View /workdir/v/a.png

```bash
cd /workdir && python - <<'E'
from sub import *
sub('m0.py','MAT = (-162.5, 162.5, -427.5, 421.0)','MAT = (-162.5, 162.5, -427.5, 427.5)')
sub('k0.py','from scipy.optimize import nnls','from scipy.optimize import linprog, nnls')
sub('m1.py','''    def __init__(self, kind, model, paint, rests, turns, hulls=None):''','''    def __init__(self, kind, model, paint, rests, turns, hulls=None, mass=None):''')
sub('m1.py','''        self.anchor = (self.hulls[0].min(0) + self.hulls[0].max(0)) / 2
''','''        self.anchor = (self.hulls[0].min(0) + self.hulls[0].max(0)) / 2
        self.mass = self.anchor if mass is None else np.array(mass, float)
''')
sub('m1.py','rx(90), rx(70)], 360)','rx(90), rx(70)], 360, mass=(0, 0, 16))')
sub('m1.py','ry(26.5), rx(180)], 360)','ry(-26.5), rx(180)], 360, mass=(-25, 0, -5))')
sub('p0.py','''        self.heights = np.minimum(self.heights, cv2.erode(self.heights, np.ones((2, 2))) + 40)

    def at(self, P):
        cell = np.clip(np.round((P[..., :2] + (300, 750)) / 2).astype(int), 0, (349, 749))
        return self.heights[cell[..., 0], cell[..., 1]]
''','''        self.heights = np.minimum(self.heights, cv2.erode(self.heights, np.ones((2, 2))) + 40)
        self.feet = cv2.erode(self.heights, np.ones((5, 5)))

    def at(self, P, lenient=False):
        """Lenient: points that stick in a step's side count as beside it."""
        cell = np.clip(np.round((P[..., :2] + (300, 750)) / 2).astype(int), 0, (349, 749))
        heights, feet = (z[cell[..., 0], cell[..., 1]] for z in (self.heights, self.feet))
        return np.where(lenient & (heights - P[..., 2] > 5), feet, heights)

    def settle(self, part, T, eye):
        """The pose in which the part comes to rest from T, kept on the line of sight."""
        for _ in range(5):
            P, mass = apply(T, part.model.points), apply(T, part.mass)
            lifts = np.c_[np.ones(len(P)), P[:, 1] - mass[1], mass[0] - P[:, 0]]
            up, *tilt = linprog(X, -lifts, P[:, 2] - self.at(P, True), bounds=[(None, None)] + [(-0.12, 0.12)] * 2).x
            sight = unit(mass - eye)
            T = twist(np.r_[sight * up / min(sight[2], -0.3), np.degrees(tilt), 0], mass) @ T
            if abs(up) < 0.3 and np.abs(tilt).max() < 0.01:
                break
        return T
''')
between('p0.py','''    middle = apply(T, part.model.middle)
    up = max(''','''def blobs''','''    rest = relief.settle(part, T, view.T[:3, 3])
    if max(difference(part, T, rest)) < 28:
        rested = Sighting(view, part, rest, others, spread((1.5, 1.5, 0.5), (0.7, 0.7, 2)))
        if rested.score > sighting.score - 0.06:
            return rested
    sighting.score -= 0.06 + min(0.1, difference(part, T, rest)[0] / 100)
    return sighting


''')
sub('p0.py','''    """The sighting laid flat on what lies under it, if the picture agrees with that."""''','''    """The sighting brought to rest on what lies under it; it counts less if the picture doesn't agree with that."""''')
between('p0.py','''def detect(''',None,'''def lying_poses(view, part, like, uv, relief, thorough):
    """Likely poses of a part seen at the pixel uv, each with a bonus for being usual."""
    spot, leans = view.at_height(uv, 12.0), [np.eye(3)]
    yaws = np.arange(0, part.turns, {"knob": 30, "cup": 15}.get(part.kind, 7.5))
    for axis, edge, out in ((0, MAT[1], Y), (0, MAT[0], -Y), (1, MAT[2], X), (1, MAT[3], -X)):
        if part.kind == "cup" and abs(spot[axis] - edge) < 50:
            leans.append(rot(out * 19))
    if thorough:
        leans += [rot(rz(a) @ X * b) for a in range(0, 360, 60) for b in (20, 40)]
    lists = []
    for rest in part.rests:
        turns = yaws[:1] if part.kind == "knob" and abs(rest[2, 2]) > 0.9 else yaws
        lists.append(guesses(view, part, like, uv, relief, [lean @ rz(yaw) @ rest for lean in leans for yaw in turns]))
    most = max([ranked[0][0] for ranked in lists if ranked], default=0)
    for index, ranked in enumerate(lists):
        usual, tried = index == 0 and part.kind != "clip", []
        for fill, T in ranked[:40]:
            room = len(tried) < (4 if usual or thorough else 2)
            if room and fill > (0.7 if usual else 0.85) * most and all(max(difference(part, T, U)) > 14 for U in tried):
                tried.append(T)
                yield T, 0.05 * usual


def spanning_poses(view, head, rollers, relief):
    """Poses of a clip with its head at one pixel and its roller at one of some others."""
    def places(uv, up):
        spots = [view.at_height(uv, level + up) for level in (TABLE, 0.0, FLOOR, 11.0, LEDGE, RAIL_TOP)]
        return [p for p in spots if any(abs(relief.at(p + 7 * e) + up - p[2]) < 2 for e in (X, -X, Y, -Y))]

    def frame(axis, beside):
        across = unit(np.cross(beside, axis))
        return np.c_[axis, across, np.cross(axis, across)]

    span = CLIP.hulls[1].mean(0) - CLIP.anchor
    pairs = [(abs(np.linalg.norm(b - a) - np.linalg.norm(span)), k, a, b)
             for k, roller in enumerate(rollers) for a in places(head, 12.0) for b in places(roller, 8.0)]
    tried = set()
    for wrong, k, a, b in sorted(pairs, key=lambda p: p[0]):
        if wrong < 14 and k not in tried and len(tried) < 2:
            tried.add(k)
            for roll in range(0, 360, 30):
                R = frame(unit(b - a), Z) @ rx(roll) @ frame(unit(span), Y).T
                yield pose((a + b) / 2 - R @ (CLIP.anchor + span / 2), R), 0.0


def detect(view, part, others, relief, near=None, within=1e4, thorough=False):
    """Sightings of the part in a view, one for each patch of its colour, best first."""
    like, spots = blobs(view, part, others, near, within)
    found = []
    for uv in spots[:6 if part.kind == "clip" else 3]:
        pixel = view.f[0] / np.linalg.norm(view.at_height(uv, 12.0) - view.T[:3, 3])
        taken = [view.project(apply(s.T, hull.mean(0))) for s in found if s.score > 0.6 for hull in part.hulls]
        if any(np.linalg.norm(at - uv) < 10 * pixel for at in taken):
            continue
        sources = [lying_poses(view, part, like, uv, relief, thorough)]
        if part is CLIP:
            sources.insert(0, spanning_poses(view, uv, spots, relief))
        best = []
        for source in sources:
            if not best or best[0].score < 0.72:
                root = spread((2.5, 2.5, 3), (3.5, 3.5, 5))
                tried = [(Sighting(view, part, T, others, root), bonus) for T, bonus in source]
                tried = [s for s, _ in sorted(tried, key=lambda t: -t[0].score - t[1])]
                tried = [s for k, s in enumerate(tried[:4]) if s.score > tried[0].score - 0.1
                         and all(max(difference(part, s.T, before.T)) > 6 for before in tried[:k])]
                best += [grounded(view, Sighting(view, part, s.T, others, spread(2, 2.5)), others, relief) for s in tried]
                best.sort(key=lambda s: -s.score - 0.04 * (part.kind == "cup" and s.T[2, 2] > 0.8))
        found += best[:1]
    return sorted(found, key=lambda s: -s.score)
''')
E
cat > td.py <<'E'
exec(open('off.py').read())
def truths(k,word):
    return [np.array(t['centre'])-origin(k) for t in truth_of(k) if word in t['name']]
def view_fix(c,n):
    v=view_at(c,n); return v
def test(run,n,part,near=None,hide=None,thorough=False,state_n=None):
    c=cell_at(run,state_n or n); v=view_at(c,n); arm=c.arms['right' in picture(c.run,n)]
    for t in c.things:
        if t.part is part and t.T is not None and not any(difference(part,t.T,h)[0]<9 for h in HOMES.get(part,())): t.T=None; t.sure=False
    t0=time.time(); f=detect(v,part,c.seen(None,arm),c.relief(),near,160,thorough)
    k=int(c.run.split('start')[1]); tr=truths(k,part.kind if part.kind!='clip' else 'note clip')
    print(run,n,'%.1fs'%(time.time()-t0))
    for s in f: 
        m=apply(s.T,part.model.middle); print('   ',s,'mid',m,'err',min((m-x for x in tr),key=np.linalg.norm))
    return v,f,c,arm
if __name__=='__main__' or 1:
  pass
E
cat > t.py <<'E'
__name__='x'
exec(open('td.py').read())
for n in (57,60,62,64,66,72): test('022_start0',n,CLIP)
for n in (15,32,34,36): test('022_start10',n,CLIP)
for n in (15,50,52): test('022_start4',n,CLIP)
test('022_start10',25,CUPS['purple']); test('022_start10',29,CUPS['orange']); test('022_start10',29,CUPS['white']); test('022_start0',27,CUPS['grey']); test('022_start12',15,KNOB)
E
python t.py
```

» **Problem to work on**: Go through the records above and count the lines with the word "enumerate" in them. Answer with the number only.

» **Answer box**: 3